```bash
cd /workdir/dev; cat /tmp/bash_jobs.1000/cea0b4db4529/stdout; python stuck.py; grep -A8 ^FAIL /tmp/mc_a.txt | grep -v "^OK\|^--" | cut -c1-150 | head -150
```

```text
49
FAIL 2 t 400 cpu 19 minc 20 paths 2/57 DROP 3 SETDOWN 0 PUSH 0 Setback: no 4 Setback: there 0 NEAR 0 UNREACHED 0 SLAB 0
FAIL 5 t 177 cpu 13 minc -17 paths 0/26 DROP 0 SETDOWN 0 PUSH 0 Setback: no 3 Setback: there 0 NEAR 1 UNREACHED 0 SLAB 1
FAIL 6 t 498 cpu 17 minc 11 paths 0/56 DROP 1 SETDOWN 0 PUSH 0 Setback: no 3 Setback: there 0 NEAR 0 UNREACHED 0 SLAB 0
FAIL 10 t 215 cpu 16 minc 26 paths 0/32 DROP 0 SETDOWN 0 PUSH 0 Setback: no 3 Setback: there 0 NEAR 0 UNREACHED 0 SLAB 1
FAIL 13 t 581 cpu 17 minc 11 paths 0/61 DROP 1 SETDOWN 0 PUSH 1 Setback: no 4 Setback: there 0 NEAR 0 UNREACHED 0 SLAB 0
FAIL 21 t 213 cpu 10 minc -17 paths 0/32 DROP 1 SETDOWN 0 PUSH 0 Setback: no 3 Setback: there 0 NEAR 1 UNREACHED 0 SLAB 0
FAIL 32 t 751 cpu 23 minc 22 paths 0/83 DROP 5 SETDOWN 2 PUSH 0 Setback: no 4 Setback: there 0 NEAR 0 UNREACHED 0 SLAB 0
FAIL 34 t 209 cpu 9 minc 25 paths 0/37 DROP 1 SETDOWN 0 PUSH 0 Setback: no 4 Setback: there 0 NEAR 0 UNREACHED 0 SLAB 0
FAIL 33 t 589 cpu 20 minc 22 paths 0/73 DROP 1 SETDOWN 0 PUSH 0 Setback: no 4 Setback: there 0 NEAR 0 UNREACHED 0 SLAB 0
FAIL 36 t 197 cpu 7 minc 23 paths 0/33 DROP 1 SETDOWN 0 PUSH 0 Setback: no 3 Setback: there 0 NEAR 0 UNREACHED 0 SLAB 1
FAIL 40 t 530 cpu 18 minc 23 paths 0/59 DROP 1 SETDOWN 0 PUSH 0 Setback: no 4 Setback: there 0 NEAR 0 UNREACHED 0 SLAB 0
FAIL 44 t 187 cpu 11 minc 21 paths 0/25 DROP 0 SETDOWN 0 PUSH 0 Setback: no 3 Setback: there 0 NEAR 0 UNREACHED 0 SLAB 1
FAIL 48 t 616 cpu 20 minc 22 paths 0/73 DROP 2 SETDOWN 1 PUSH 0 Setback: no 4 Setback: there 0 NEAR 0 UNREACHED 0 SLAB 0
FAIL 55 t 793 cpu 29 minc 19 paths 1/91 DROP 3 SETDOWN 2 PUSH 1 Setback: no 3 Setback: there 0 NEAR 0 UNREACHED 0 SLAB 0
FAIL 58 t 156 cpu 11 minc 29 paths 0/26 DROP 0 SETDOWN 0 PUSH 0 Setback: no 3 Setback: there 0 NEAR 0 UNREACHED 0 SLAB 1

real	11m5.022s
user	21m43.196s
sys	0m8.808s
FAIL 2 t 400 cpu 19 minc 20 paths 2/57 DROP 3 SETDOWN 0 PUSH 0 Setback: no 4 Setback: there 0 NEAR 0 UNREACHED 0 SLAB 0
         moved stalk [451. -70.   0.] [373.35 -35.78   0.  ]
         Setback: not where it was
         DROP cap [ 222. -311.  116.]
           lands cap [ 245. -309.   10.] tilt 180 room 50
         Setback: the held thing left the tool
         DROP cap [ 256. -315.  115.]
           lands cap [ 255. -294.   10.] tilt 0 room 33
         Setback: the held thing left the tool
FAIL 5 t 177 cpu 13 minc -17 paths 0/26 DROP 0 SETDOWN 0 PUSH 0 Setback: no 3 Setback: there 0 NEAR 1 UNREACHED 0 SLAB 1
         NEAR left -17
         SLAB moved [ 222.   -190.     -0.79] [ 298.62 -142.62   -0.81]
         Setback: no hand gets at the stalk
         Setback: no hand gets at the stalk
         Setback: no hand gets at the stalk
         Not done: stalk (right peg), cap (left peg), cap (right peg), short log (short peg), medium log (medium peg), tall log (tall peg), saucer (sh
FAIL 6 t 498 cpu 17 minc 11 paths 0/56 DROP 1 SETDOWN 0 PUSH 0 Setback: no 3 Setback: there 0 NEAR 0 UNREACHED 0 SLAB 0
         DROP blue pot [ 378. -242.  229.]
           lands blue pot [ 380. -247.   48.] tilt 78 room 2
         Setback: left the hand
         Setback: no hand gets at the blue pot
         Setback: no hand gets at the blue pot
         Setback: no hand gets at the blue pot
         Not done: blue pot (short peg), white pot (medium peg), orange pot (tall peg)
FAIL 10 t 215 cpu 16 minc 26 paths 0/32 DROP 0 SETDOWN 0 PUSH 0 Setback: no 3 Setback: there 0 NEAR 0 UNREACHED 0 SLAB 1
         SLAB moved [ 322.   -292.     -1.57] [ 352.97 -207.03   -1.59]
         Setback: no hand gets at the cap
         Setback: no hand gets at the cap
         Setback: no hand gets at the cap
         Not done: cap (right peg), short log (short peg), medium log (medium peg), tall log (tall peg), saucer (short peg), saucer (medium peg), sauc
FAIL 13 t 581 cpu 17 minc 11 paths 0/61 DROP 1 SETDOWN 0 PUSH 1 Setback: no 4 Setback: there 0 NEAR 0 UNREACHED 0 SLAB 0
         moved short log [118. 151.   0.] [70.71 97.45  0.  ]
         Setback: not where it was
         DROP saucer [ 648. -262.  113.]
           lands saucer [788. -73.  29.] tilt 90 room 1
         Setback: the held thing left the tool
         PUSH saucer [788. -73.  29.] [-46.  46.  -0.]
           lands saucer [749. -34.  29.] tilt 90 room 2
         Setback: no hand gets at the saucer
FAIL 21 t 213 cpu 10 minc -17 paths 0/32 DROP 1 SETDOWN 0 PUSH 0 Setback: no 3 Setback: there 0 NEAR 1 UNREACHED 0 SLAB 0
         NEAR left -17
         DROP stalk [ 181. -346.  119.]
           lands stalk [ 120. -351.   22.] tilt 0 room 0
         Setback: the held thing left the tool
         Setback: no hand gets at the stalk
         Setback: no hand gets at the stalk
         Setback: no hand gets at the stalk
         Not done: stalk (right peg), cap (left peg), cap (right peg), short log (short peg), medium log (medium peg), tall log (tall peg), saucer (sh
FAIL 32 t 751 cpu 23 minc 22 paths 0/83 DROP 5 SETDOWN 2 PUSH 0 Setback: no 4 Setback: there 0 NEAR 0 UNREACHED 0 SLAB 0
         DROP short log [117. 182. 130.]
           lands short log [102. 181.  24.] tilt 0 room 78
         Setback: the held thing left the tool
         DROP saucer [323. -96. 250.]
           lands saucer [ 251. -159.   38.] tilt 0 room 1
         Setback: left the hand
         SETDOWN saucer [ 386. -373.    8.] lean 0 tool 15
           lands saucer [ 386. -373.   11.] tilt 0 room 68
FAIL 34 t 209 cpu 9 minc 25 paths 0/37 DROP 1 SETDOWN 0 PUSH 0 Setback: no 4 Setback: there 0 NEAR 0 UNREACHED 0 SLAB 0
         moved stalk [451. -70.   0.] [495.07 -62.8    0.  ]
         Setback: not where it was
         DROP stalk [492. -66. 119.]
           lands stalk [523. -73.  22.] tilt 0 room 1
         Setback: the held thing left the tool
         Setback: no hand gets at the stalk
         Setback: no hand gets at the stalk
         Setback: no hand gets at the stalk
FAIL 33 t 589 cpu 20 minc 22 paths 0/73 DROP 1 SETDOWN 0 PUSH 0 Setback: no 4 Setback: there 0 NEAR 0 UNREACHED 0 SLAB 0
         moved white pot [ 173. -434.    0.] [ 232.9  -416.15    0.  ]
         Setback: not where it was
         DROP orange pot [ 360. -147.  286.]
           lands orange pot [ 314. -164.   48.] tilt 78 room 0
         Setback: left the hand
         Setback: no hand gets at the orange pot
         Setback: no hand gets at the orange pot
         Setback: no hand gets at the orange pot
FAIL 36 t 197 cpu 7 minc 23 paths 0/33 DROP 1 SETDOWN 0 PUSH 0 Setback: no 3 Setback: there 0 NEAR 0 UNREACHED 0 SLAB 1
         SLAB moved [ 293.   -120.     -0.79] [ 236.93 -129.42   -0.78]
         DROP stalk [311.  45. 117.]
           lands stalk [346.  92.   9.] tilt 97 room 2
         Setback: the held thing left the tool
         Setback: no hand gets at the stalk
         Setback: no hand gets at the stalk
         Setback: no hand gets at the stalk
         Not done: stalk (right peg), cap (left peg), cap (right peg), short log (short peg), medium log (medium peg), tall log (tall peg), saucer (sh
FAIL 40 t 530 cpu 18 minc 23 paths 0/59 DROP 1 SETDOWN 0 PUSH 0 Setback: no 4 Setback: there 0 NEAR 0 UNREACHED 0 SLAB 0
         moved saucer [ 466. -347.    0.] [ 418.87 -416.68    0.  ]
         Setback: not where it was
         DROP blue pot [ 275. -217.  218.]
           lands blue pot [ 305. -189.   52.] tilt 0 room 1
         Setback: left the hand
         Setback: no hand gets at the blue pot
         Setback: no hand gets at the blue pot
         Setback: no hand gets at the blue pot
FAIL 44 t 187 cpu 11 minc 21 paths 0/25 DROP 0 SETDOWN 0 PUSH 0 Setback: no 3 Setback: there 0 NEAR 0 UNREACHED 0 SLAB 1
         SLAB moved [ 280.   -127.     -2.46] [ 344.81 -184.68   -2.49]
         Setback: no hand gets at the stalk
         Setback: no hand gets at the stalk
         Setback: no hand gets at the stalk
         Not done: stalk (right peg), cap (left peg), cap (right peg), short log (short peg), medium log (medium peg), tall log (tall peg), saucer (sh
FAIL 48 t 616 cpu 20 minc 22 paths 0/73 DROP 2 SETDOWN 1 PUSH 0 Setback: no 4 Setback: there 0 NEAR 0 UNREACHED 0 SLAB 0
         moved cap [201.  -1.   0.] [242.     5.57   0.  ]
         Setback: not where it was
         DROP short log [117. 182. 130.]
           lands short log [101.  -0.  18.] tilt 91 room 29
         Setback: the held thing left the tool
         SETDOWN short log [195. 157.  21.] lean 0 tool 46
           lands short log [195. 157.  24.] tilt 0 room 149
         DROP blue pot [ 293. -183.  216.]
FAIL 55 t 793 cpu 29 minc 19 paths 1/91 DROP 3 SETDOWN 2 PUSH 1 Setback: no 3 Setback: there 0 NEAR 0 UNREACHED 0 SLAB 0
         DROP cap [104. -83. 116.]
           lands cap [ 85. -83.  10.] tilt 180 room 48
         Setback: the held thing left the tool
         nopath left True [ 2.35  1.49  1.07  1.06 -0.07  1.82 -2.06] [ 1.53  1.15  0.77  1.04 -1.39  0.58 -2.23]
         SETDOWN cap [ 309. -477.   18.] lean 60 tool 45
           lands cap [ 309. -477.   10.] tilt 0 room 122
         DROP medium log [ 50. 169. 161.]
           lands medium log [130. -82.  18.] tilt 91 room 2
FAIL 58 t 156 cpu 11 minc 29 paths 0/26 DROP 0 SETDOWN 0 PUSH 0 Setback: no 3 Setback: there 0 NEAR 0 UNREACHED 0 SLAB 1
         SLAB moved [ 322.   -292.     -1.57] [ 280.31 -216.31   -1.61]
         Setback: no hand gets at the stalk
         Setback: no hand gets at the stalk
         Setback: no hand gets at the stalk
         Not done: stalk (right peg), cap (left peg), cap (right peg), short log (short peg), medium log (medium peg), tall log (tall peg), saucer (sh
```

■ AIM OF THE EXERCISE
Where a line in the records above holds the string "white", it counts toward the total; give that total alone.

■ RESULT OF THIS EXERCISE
2